The problem with Ponzi schemes isn't economics, but psychology. Once an individual is persuaded that he can successfully flout the laws of economics and then becomes dependent upon his certainty that these laws don’t, or won’t, apply to him, there is no amount of reasoning or logic that will cause him to pressure his government to end the fraud before it collapses. Said North:
The essence of the Ponzi scheme is not simply its statistical unsustainability. The essence of the Ponzi scheme is that it is like an addictive drug. Once someone enters into it, he finds it psychologically impossible to face the reality of the unsustainable statistics of the program. He refuses to get out in time. His participation in the scheme fundamentally changes his outlook toward reality. He is no longer capable of being persuaded that he has made a fool of himself…
Once one is covered under these programs, he then claims that because he has paid into Social Security and Medicare for all these years that he has it coming to him. The fact that there is nothing but U.S. Treasury IOUs as assets in each of the trust funds is irrelevant.

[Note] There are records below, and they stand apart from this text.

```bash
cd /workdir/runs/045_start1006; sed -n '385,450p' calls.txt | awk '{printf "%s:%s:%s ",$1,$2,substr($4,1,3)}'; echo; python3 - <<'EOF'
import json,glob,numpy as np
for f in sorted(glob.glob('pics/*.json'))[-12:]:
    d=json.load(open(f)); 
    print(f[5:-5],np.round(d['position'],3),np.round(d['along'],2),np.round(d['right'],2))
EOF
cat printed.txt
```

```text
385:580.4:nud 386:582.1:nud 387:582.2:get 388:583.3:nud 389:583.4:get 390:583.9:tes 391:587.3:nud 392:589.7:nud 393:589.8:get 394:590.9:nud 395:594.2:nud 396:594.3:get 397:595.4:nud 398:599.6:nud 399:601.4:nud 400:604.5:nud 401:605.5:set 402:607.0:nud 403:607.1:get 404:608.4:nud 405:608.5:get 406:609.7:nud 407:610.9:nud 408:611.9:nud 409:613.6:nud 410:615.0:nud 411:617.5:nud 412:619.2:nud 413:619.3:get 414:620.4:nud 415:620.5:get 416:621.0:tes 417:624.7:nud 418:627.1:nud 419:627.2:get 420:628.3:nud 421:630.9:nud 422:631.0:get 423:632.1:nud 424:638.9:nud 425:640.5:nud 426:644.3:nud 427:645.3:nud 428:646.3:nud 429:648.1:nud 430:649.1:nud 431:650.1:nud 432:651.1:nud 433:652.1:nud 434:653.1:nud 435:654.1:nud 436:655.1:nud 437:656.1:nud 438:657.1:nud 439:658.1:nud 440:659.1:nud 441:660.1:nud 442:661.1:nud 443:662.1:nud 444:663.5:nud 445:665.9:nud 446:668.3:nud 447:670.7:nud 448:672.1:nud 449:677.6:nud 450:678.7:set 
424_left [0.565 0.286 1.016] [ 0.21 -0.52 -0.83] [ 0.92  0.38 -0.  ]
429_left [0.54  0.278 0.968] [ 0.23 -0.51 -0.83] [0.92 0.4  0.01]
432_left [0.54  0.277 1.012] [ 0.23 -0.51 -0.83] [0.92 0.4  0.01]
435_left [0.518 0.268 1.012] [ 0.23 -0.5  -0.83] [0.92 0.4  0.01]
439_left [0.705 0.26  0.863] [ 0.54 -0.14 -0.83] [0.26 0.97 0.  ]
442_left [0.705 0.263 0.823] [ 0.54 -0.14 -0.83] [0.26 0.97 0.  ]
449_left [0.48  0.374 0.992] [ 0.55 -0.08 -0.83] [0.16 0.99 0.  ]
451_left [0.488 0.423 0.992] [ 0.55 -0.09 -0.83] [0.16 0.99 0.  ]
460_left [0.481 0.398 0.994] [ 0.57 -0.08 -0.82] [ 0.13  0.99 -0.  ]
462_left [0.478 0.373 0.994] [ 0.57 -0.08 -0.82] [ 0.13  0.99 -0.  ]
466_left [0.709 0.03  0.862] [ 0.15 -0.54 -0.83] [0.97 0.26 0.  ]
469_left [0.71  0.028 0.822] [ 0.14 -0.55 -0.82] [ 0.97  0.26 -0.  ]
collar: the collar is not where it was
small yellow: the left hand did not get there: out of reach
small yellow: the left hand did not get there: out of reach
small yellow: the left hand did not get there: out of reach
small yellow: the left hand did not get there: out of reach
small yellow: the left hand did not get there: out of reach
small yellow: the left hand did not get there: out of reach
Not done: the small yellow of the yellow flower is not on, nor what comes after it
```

He says “We paid our Social Security and Medicare taxes; we earned our benefits.”
The only end to these schemes is the complete destruction of them, either through a precipitous collapse where checks start bouncing or through the “salami slicing” of benefits proposed by Stelter: benefit cuts or higher age restrictions before receiving them.
And who is likely to drive such changes as Stelter demands? Where is the political advantage? Notes North: 
“Unless there are immediate negative sanctions [that result] from continued participation in the Ponzi scheme, which there never [are] until the end, the Ponzi scheme is going to continue until its statistically inevitable demise….”

The news that the Disability Insurance Trust Fund is running out of money ever faster as individuals not only see it as an “income opportunity” but believe it's necessary to get theirs before it collapses, isn't really news at all. It’s just another signal that the end of part of one of the Ponzi schemes foisted upon a tired, discouraged, and suffering populace in the 1930s by a socialist government enamored of such Bismarckian schemes is close at hand.